New York--December 15, 1998--WHX Corporation (NYSE: WHX) announced that it
intends to commence a cash tender offer for any and all outstanding shares of
Global Industrial Technologies, Inc. (NYSE: GIX ) at $10.50 per share. This
price represents a premium of approximately 25% over yesterday's closing trade
price.
Global Industrial Technologies, Inc. currently has outstanding approximately 22
million shares. WHX Corporation currently beneficially owns 9.9% of the
outstanding shares of Global, which it acquired in open market purchases during
September and October 1998.
The tender offer will not be subject to any minimum number of shares being
tendered, nor will it be subject to financing. The tender offer will, however,
be subject to various other terms and conditions, including the inapplicability
or removal of the restrictions on stock purchases arising from Global's
stockholder rights plan, the supermajority voting provision set forth in Article
VI of Global's Charter and Section 203 of the Delaware General Corporation Law.

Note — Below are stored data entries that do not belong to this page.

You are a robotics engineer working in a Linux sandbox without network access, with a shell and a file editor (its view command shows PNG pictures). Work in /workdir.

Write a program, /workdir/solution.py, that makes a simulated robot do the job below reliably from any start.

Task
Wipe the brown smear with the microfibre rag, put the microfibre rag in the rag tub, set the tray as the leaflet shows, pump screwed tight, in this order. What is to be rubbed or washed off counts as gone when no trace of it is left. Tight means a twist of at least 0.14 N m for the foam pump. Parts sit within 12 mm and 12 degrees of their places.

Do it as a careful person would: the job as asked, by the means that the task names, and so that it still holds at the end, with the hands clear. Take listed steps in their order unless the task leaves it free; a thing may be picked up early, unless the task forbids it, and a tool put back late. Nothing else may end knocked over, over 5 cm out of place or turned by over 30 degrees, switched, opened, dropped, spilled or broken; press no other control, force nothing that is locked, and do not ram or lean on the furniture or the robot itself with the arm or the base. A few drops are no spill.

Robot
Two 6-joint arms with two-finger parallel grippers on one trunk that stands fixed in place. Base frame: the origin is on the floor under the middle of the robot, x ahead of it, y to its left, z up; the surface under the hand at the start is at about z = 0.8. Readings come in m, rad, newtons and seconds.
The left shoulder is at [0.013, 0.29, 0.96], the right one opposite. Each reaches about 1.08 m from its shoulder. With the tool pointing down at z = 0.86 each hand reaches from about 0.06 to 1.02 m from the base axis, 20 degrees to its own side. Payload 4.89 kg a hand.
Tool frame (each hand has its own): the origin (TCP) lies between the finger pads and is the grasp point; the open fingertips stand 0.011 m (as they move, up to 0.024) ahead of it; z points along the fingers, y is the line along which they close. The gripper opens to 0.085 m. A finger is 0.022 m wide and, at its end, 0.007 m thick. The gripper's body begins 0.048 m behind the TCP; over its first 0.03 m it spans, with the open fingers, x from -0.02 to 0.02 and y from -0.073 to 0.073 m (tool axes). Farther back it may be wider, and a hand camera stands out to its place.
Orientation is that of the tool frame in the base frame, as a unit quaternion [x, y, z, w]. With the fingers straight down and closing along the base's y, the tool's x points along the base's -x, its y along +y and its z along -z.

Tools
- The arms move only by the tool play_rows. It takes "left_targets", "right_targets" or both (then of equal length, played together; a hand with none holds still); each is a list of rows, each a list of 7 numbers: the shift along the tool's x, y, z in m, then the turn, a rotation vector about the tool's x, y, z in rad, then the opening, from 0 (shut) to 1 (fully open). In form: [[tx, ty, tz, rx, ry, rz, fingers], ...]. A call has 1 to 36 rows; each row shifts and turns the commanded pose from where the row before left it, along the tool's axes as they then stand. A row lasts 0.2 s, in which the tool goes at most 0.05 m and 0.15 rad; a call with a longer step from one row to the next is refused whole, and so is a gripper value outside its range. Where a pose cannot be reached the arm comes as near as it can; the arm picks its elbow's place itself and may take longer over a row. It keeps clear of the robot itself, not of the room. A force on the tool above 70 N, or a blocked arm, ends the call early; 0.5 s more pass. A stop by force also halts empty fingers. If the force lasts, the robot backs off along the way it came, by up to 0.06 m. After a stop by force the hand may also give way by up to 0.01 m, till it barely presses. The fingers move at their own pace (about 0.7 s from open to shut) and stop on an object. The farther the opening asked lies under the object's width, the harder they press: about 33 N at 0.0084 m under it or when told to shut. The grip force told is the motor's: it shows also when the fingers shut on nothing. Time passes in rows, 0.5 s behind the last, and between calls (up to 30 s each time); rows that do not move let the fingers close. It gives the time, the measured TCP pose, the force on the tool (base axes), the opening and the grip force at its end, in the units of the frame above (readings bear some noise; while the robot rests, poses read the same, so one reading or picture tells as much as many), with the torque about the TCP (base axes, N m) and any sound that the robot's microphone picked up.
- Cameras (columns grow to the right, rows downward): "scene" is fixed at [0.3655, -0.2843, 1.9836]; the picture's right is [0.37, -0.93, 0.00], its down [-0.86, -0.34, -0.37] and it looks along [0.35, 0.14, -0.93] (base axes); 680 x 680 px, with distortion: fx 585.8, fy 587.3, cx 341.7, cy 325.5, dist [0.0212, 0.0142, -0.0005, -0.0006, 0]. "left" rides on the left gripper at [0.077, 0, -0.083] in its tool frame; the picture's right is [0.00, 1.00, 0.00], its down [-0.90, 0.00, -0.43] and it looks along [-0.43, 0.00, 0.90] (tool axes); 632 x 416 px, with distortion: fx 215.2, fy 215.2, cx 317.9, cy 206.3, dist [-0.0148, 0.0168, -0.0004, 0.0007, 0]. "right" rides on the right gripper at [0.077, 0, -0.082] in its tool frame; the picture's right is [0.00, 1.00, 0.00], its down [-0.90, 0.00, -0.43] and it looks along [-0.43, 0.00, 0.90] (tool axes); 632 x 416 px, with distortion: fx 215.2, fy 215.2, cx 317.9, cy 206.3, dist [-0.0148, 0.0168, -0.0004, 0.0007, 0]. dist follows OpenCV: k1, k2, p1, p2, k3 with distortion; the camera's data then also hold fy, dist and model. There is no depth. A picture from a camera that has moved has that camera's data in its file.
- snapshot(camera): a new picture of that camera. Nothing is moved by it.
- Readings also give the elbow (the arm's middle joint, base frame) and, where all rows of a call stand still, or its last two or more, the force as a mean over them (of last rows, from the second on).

Further details will be contained in a filing which WHX will be making with the
SEC by December 21, 1998.
WHX stated, "We are announcing this tender offer after our requests for
discussions concerning a merger were ignored by Global's management. No
substantive discussion has been forthcoming, so we believe it is now appropriate
to make an offer directly to Global's stockholders. Notwithstanding Global's
inability to date to communicate with its largest shareholder, we are hopeful
that we can still have an amicable and productive dialogue on the merits of our
offer."
WHX is a holding company that has been structured to invest in and/or acquire a
diverse group of businesses on a decentralized basis. WHX's primary businesses
currently are Handy & Harman ("H&H"), a diversified manufacturing company whose
strategic business segments encompass, among others, specialty wire and tubing,
and precious metals plating, stamping and fabrication, and Wheeling-Pittsburgh
Steel Corporation ("WPSC"), a vertically integrated manufacturer of value-added
and flat rolled steel products. WHX's other businesses include Unimast
Incorporated ("Unimast"), a leading manufacturer of steel framing and other
products for commercial and residential construction and WHX Entertainment
Corp., a co-owner of a racetrack and video lottery facility located in Wheeling,
West Virginia.
This release contains forward-looking statements as defined in Section 21E of
the Securities Exchange Act of 1934 and involve known and unknown risk,
uncertainties and other factors. Such uncertainties and risks include, among
others: certain risks associated with the closing and integration of
acquisitions; competition; government regulation; and general economic and
business conditions. Actual events, circumstances, effects and results may be
materially different from the results, performance or achievements expressed or
implied by the forward looking statements.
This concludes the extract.